The other field is stem cell biology. This is the study of unspecialised cells that can give rise to one or more different types of specialised cells. For instance, after adult marrow-derived Mesenchymal Stem Cells (MSCs) have divided, their progeny are capable of further division and differentiation into one of several mesenchymal phenotypes including osteoblasts, chondrocytes, myocytes, marrow stromal cells, tendon-ligament fibroblasts, and adipocytes. That is, the original stem cells have the capability to differentiate into a variety of phenotypes and so provide the foundation for numerous potential therapies to treat chronic illnesses and traumatic injuries.

Further, it has become recognised that the beneficial effects of stem cells go further than those arising solely from differentiation:

 

Stem cells can secrete combinations of trophic factors including cytokines and growth factors.
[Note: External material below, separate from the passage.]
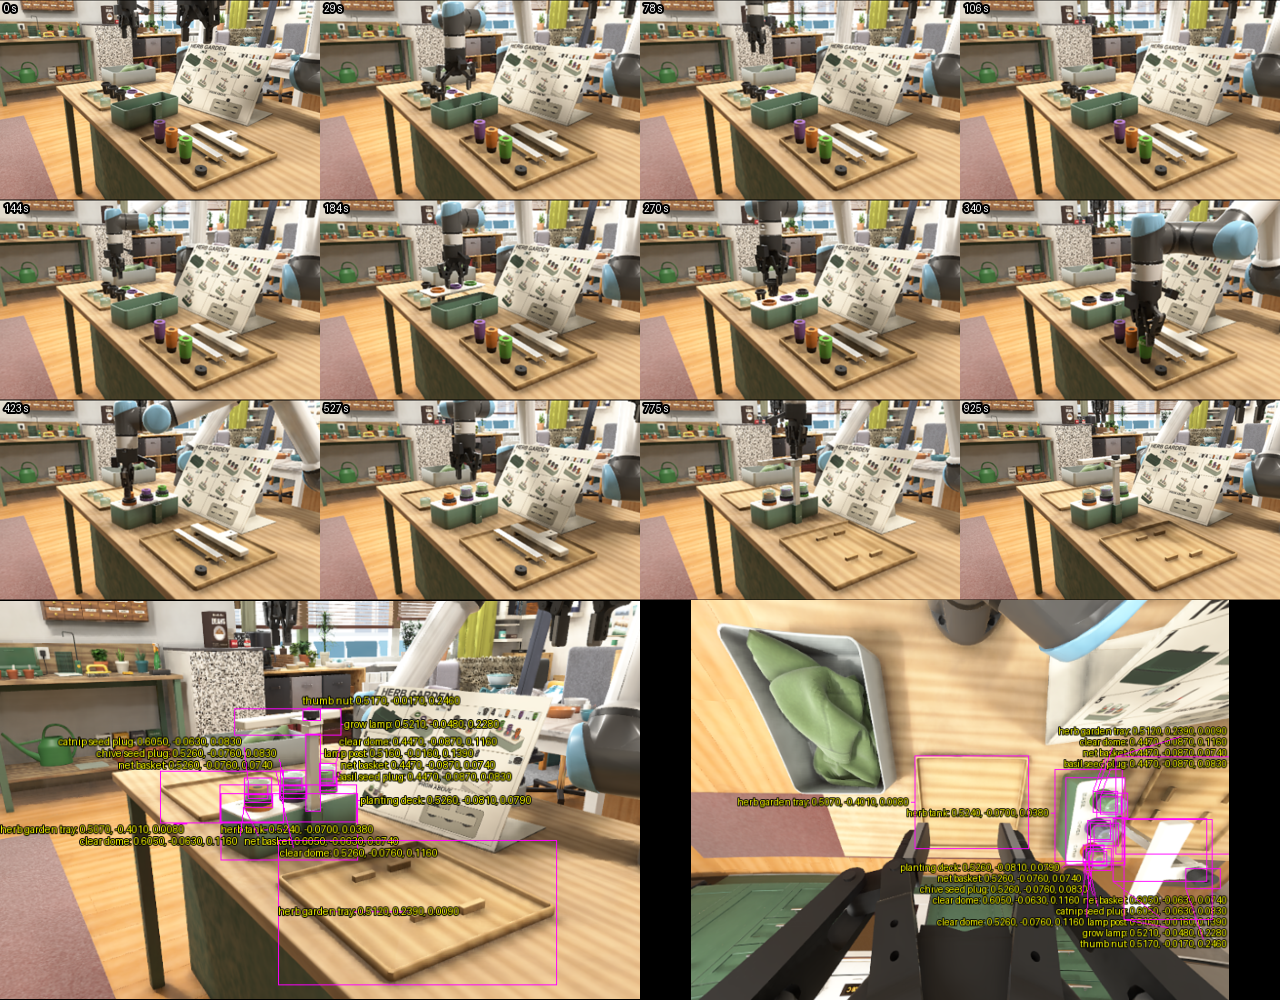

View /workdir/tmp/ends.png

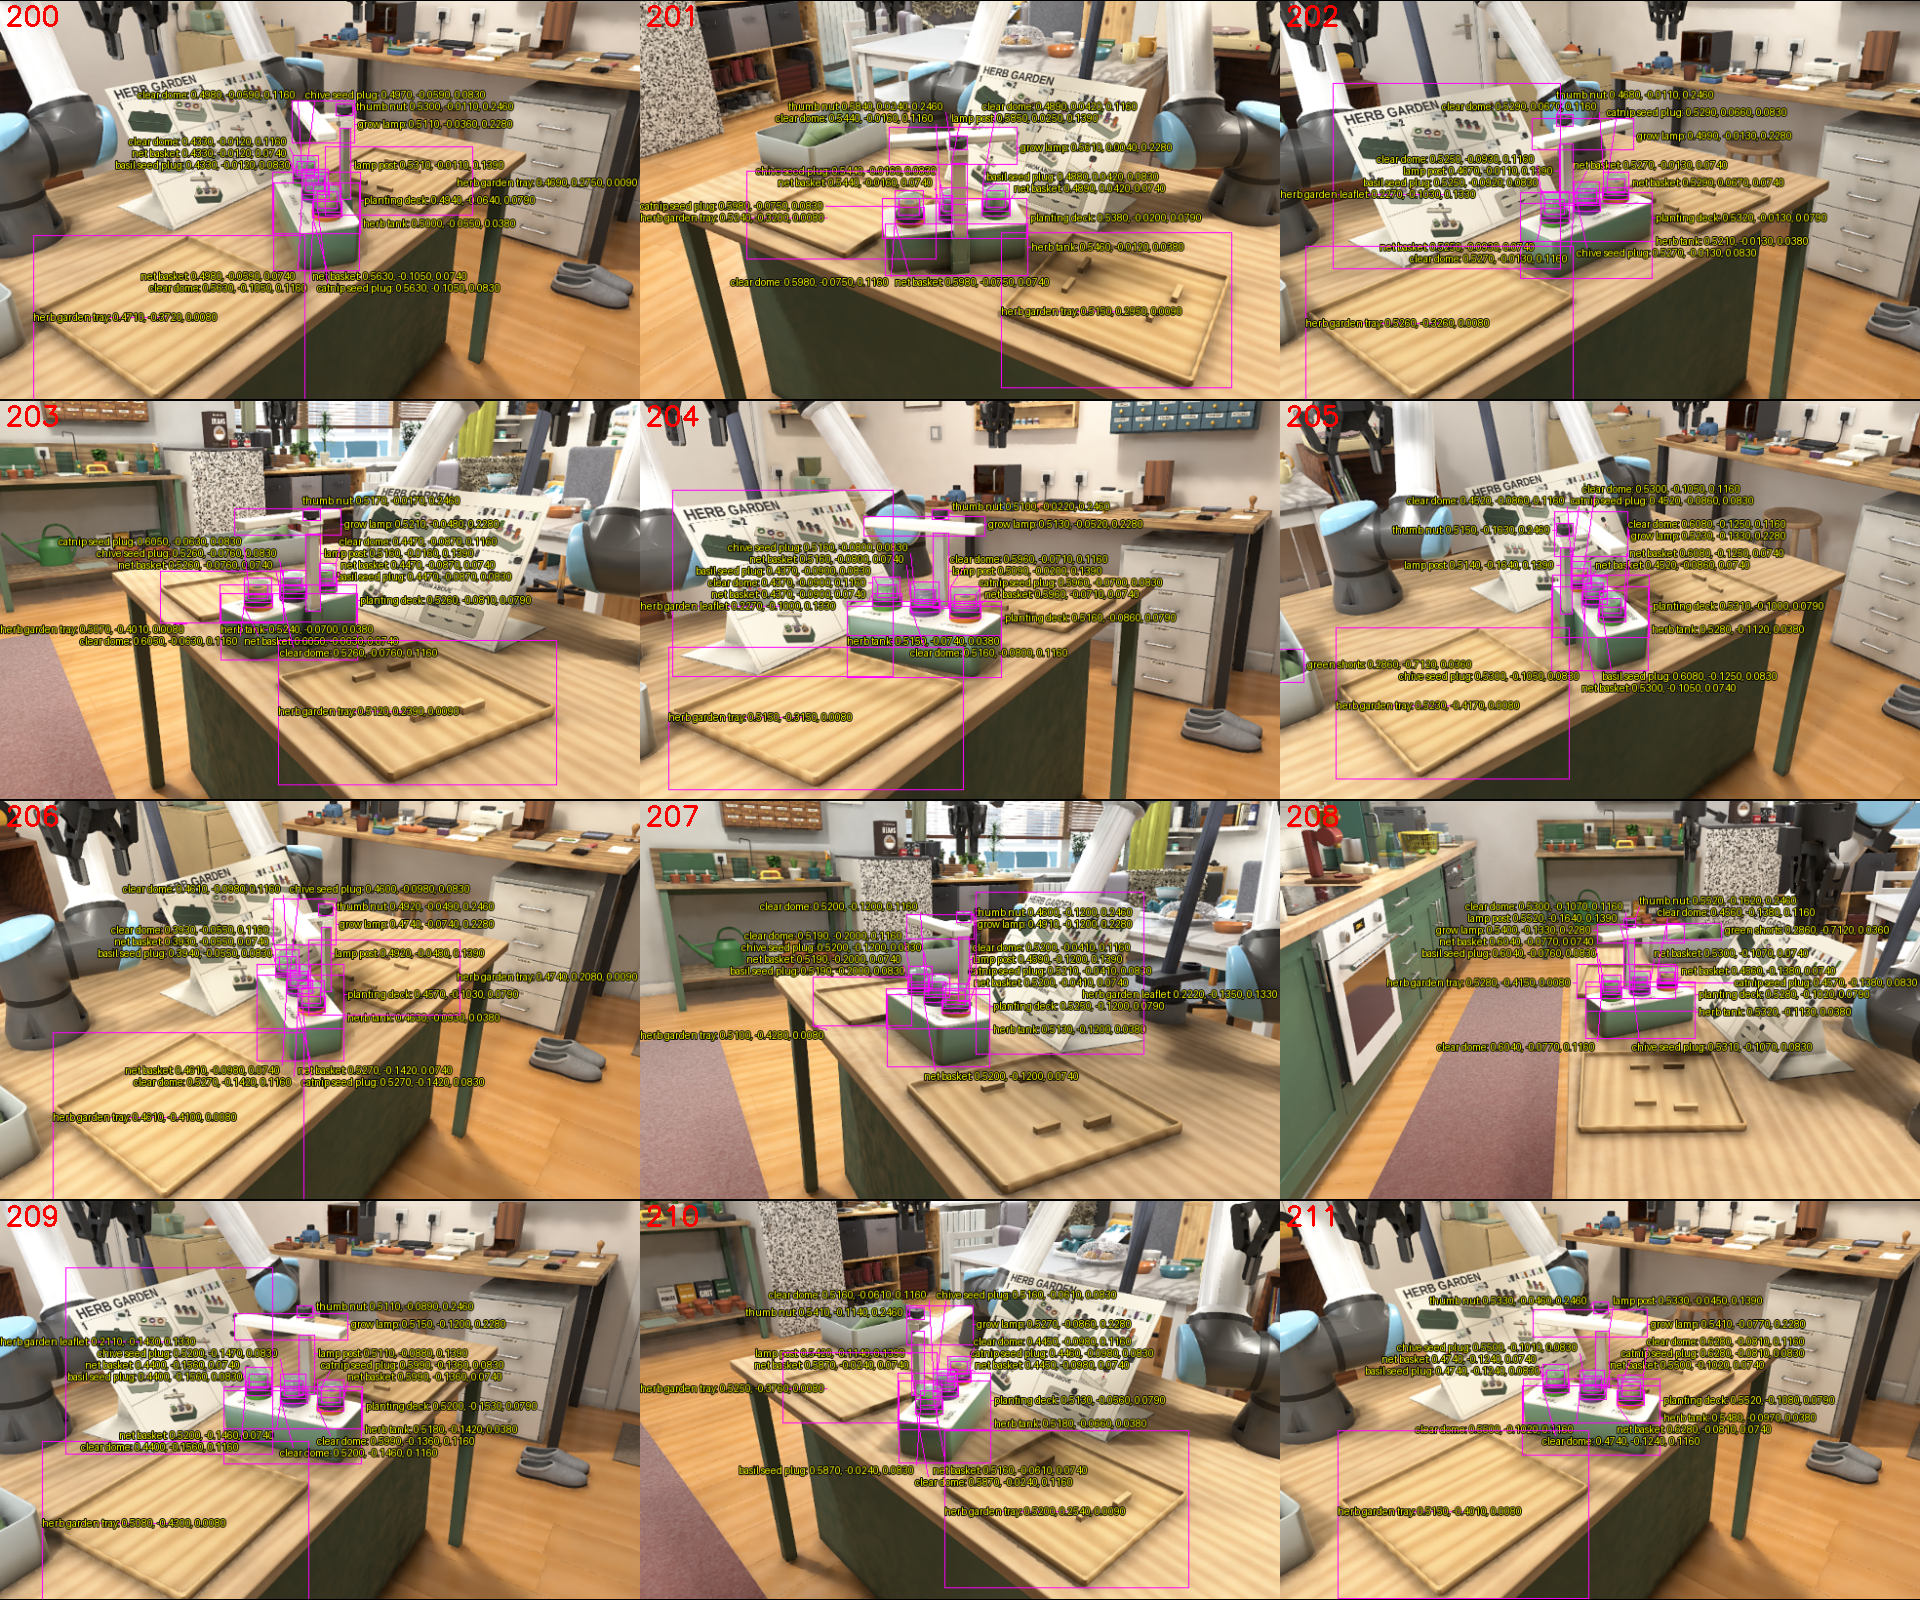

These modulate, via paracrine action, the molecular composition of the environment to evoke responses from resident cells. MSCs, for instance, secrete bioactive factors that suppress the local immune system, inhibit fibrosis (scar formation) and apoptosis (‘normal’ or programmed cell death), enhance angiogenesis (blood vessel formation), stimulate mitosis (division of a parent cell to produce two identical daughter cells) and differentiation of reparative cells or stem cells.

Researchers are working to understand such processes more fully and thus set the scene for innovative new therapies that will undoubtedly emerge. Further, the author suggests that future therapies may well comprise an intimate combination of both differentiation-based mechanisms and trophic mechanisms, where ‘superior’ outcomes can be demonstrated and where regulatory requirements, not least for trophic factors’ Modes of Action, can be met.